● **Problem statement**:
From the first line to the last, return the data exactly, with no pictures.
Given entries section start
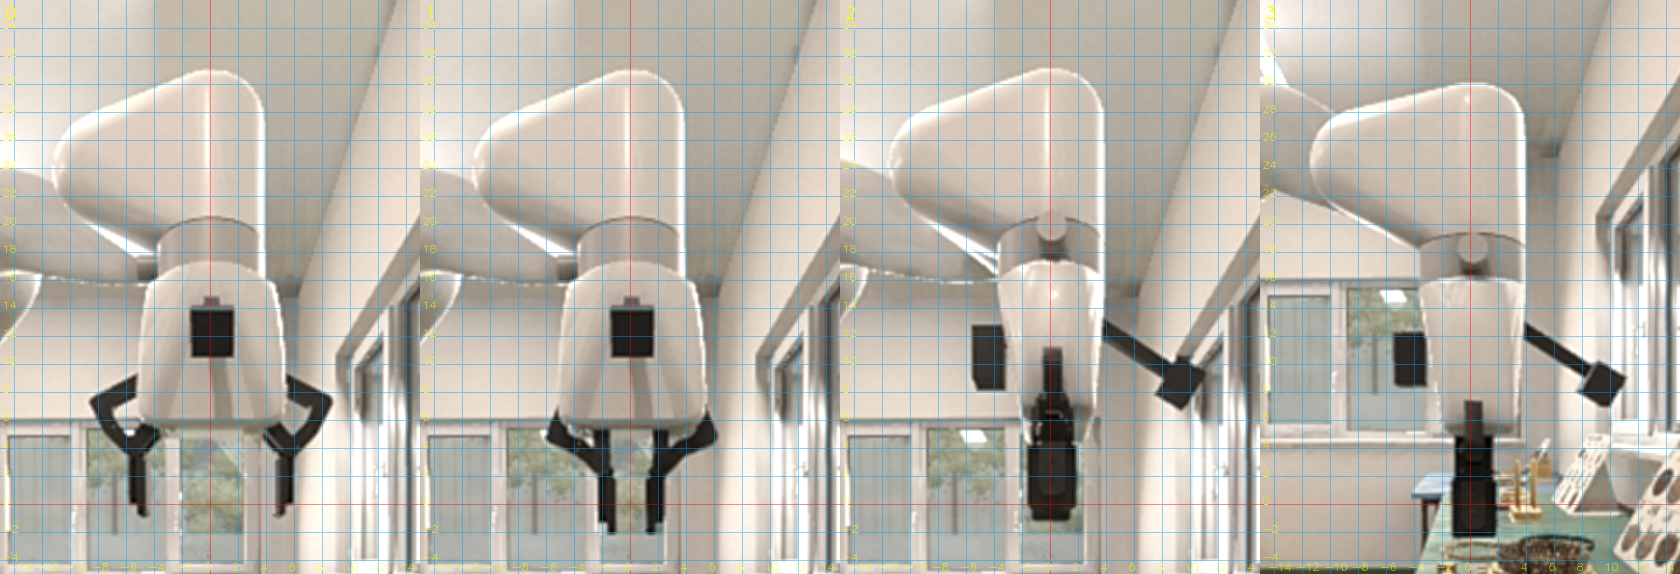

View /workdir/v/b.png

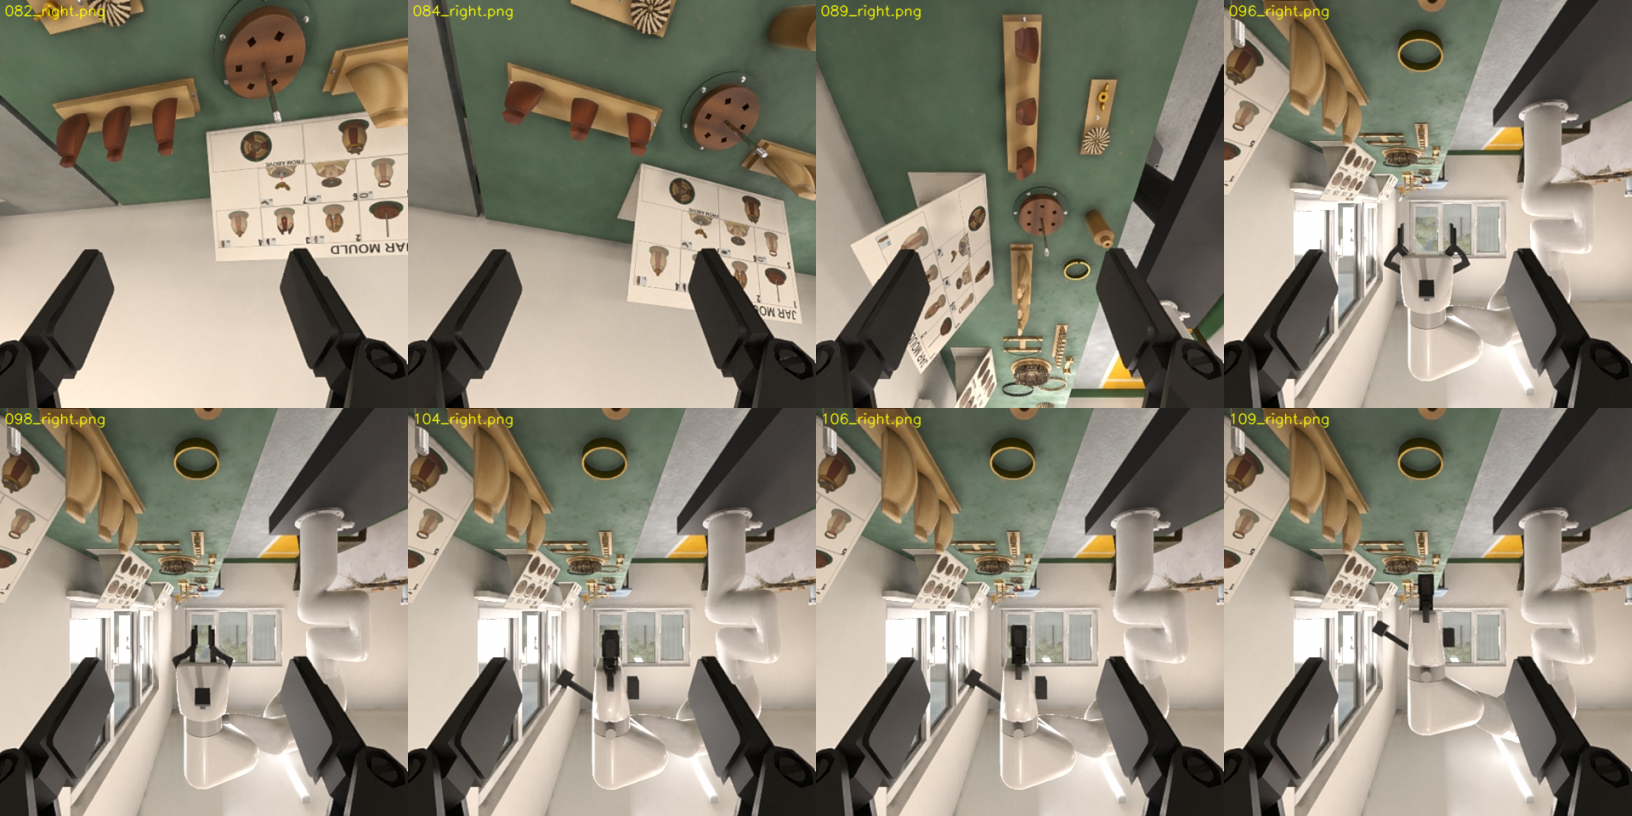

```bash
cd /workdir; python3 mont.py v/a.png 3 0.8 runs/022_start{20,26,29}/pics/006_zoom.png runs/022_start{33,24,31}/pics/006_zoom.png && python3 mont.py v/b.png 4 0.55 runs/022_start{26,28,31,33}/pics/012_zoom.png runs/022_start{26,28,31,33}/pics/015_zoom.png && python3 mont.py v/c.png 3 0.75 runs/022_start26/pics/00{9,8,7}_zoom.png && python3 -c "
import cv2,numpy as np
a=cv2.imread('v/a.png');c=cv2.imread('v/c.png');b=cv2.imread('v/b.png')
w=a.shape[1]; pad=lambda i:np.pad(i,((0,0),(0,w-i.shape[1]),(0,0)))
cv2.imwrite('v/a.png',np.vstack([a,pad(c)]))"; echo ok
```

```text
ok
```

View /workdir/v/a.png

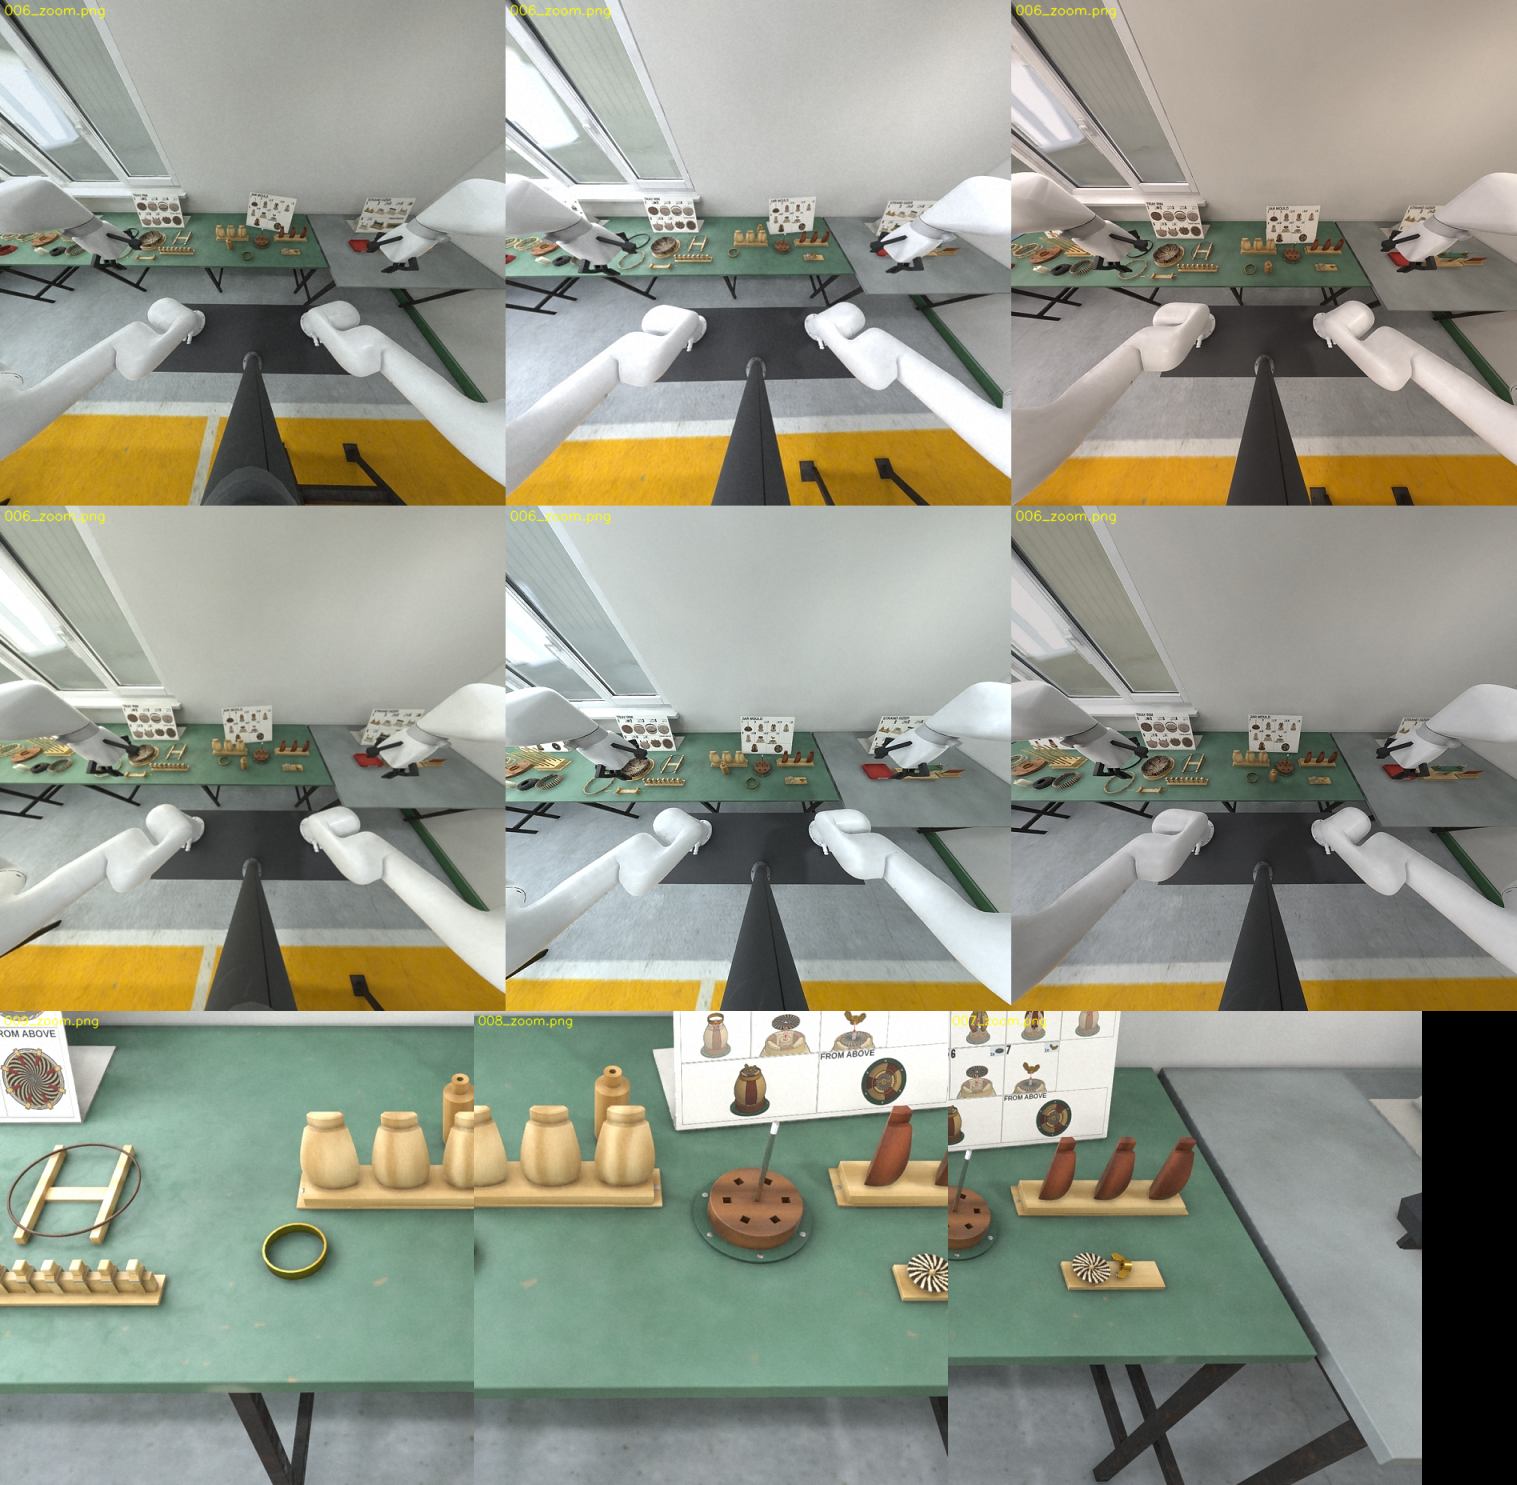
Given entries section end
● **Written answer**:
View /workdir/v/b.png


```bash
cd /workdir; python3 mont.py v/a.png 3 0.8 runs/022_start{20,26,29}/pics/006_zoom.png runs/022_start{33,24,31}/pics/006_zoom.png && python3 mont.py v/b.png 4 0.55 runs/022_start{26,28,31,33}/pics/012_zoom.png runs/022_start{26,28,31,33}/pics/015_zoom.png && python3 mont.py v/c.png 3 0.75 runs/022_start26/pics/00{9,8,7}_zoom.png && python3 -c "
import cv2,numpy as np
a=cv2.imread('v/a.png');c=cv2.imread('v/c.png');b=cv2.imread('v/b.png')
w=a.shape[1]; pad=lambda i:np.pad(i,((0,0),(0,w-i.shape[1]),(0,0)))
cv2.imwrite('v/a.png',np.vstack([a,pad(c)]))"; echo ok
```

```text
ok
```

View /workdir/v/a.png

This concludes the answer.